3 min read

Weathering Life

Winter 2026
Weathering Life
Photo by Maëva Vigier / Unsplash

by Angie Tangen

There was a time when my mind felt plugged into a script I didn’t write. I was off-and-on depressed, disconnected, medicated, and easily triggered. I lived in self-sabotaging mental loops that had me gripping onto feelings of grief, anger, shame, and bitterness. I often found myself powerless, yet I was deeply unaware that another way of living was even possible, let alone within my reach.

Most days were spent sitting at a desk or lying in bed. Movement didn’t exist in my life unless it was something done to me - weekly chiropractic visits, massage, gadgets, surgeries, you name it - they were all external attempts to fix pain no one could touch but me. I had been reaching outward for quick fixes because I hadn’t learned to sit with myself and my pain.

My world had grown small from repeating patterns of rejecting and withholding love. I had very few friends, mostly because I didn’t know how to be one to myself. I made little to no effort to evolve, and my body mirrored this mental state. My life force was depleting slowly, and hospital visits increased. My body was decaying, and I was unaware I was causing its destruction.

In 2023, something shifted very quietly and intuitively. I remember specifically one evening, I had gotten down on the floor to stretch and had paired this movement with cannabis. Together, they opened something inside me. As I stretched, I felt this electricity moving through my body like systems coming back online. I stayed with myself in those moments, intentionally present.

My body, dormant for years, began to express aliveness again. It felt like my bones were rattling awake. This was the start of my revival.

The curiosity of what happened inside my body led me down a path of learning about human fascia, the connective web that runs through our bodies, carrying sensation, energy, and memory.

It all made sense to me. I hadn’t just been physically still; I had been internally bound. Movement wasn’t about burning calories or fixing myself anymore — it was communication. Awakening.

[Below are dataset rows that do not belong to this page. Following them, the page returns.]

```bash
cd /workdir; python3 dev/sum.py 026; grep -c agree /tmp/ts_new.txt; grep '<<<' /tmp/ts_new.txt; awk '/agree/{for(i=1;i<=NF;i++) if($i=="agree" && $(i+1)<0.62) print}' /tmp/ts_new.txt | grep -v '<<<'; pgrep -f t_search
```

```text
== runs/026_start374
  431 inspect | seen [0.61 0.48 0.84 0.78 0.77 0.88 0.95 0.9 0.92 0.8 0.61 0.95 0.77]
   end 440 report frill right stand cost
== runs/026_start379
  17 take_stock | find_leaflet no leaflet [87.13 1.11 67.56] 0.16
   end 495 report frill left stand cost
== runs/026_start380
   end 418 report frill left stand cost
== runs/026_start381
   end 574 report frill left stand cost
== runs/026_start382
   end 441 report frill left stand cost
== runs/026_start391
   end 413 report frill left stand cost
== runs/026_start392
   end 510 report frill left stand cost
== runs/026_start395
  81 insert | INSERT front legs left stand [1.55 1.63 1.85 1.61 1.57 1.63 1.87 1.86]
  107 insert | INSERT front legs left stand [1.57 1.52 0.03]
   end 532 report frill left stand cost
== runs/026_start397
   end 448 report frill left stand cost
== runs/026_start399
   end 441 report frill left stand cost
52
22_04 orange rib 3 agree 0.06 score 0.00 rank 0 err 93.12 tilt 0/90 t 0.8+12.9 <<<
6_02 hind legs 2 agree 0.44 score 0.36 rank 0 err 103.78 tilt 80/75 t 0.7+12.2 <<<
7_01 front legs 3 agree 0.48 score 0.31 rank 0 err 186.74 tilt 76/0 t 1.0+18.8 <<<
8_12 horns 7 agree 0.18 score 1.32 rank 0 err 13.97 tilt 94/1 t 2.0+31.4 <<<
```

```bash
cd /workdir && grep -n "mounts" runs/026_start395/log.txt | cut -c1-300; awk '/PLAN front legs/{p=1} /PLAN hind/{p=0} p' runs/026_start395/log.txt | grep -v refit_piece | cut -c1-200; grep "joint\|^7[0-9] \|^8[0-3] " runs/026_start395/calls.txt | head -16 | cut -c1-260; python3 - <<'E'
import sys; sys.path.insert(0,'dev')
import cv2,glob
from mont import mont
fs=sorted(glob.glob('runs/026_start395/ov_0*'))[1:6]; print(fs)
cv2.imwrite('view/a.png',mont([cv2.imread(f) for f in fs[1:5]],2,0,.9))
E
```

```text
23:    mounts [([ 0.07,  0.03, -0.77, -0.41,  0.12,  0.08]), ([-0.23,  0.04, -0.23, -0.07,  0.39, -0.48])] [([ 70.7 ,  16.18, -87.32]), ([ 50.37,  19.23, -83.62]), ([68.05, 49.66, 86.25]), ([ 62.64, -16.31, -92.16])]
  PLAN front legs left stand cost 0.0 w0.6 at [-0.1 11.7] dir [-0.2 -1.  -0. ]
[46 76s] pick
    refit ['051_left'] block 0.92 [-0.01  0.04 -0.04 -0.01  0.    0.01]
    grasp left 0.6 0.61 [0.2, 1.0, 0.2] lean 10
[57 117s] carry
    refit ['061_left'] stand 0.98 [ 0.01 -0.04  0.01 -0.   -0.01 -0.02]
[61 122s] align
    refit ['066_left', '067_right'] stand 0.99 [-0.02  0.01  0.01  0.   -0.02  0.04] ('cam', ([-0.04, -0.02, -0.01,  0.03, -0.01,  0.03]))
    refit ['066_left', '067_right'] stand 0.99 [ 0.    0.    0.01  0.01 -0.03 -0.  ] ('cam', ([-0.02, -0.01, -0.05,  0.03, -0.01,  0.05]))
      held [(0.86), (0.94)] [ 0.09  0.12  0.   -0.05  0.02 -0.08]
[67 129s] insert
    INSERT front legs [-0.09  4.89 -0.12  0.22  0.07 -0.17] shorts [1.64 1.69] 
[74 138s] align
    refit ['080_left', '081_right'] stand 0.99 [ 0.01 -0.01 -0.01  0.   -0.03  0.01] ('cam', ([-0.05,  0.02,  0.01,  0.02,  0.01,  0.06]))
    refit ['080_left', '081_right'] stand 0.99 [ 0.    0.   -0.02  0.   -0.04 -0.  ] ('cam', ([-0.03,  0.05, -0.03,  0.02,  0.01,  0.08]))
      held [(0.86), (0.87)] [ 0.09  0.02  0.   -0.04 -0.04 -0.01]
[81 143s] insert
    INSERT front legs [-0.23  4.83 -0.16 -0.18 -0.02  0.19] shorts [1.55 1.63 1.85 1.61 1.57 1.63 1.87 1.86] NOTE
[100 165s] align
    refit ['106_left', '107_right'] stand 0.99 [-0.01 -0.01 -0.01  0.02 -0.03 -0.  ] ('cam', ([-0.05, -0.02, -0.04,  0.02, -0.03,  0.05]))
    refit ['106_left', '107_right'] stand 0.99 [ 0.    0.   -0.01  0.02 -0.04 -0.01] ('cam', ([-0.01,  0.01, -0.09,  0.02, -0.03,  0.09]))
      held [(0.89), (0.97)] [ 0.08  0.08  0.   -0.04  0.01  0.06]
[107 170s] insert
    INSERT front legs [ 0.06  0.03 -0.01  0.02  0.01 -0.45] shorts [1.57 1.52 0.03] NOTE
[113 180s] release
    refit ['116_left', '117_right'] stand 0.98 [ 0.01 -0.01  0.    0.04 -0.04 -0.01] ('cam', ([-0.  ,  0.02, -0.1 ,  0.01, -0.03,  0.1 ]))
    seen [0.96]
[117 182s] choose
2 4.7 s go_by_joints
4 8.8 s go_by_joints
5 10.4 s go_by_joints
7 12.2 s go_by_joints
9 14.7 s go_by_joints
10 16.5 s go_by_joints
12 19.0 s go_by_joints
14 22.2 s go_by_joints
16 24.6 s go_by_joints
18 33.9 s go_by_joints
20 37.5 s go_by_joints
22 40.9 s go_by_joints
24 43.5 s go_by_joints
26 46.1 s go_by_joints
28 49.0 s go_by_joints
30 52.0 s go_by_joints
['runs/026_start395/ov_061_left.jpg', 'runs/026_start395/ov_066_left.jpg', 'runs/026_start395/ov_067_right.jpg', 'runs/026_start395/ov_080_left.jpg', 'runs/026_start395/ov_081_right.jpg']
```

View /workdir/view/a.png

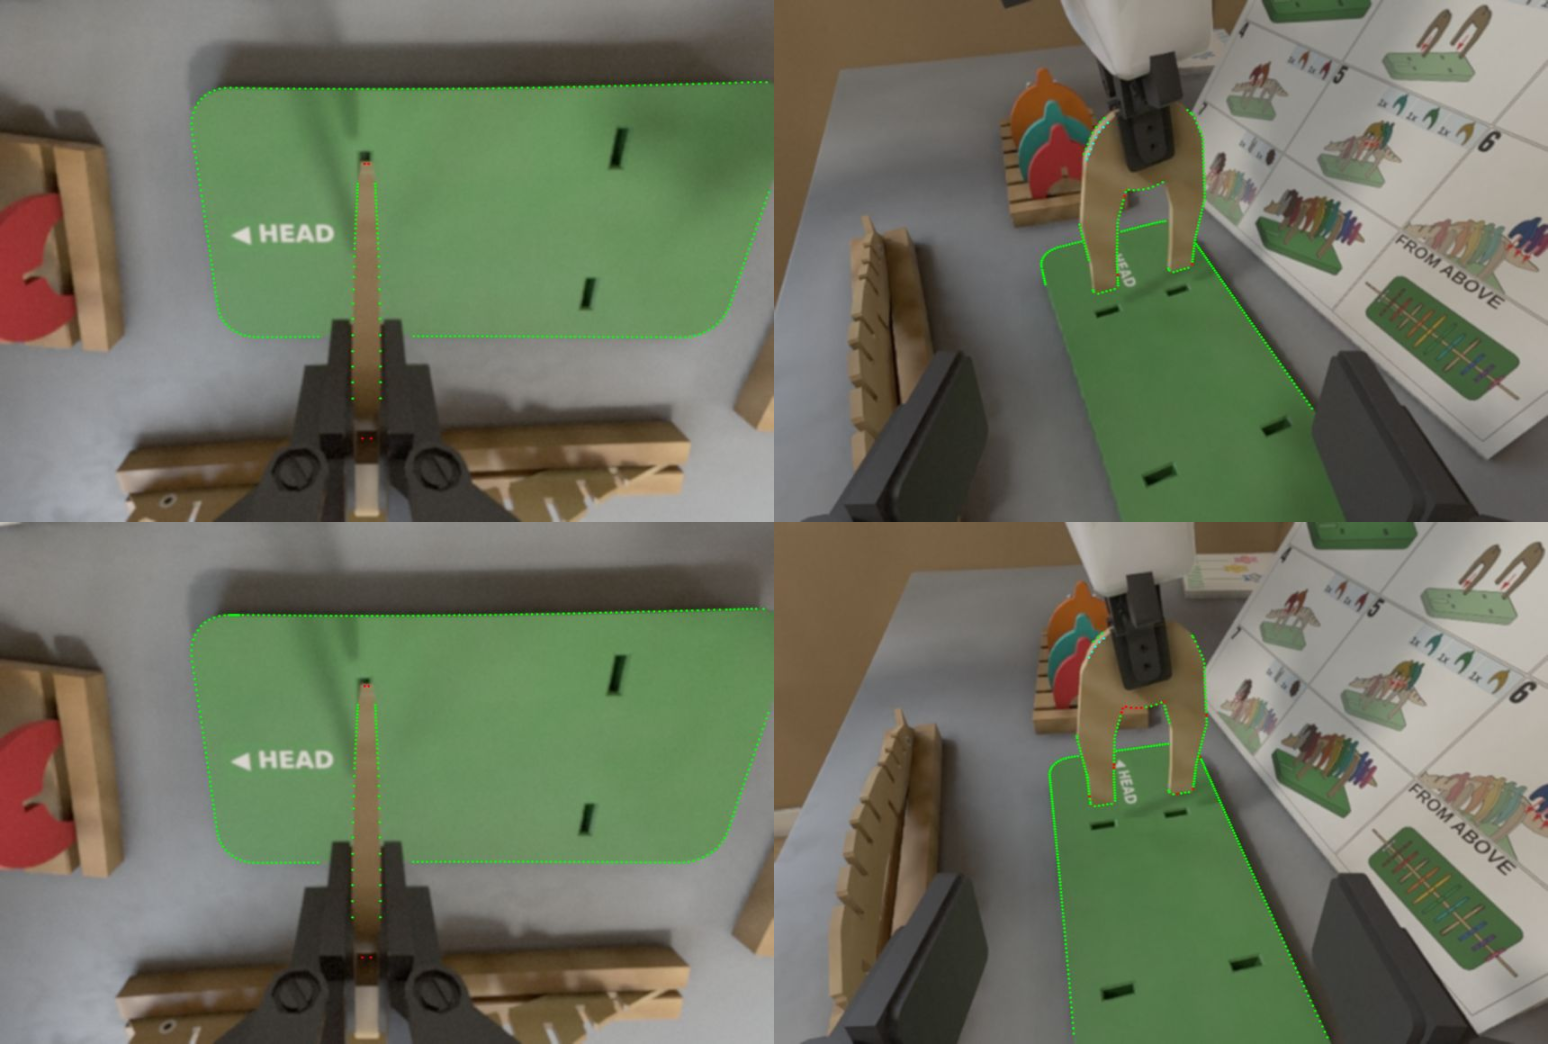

Discipline and routine arrived unexpectedly. I didn’t know I was searching for them, but somehow I knew I needed structure to support this new relationship with my body. I created daily “non-negotiables” movement, fresh air, nutrition, water, and reading or listening to something that would teach me something new. I tracked them, not as punishment, but as devotion to my own homecoming.

It started simply with a commitment to show up differently for my dog. Every day, no matter the weather, I got into the habit of getting outside with my dog. What was good for him was good for me — fresh air and movement became our daily dose of happiness.

After a year of building accountability, this movement led me to a 30-day running challenge that eventually led me to a gym membership. Joining a gym led me to pick up weights for the first time in my life. I didn’t know what I was doing, and I decided not to let that stop me. Curiosity replaced self-judgment. Learning replaced fear. Confidence replaced shame and hiding. Over a year has passed, and I have shed close to 70lbs and 25% of my body fat. All without a plan — I just started moving and re-wiring my subconscious mind one day at a time.

Today, my life feels aligned, and most days I feel empowered. When discomfort arises, I don’t immediately look outside myself for relief and am learning to stay with myself. The changes within my mind and body allow me to be less reactive. I’ve become my own best friend, which has allowed me to be a more understanding and loving friend to others. My insides match my outsides, which feels like a new form of freedom I’d been searching for.

I respect my body as the temple it is, while still allowing myself to enjoy many forms of nourishment in this human experience. Movement is no longer something I force — it is something that sustains me.

What I’ve learned is this: A stagnant body creates a stagnant mind. Trust and accountability in myself were earned through consistency. My health is the result of hundreds of small, often unremarkable decisions to invest in myself. If I had tried to plan this journey, it wouldn’t have unfolded the way it did. To get unstuck, I needed to get to the root of my pain, and intentional movement coupled with cannabis, sparked a remembering within that led me back home to myself, deeply rooted in faith and spirituality.

Movement propelled my healing and awakening. Movement, in all its forms, gave me my life back, and I believe personal revival can lead to global revival.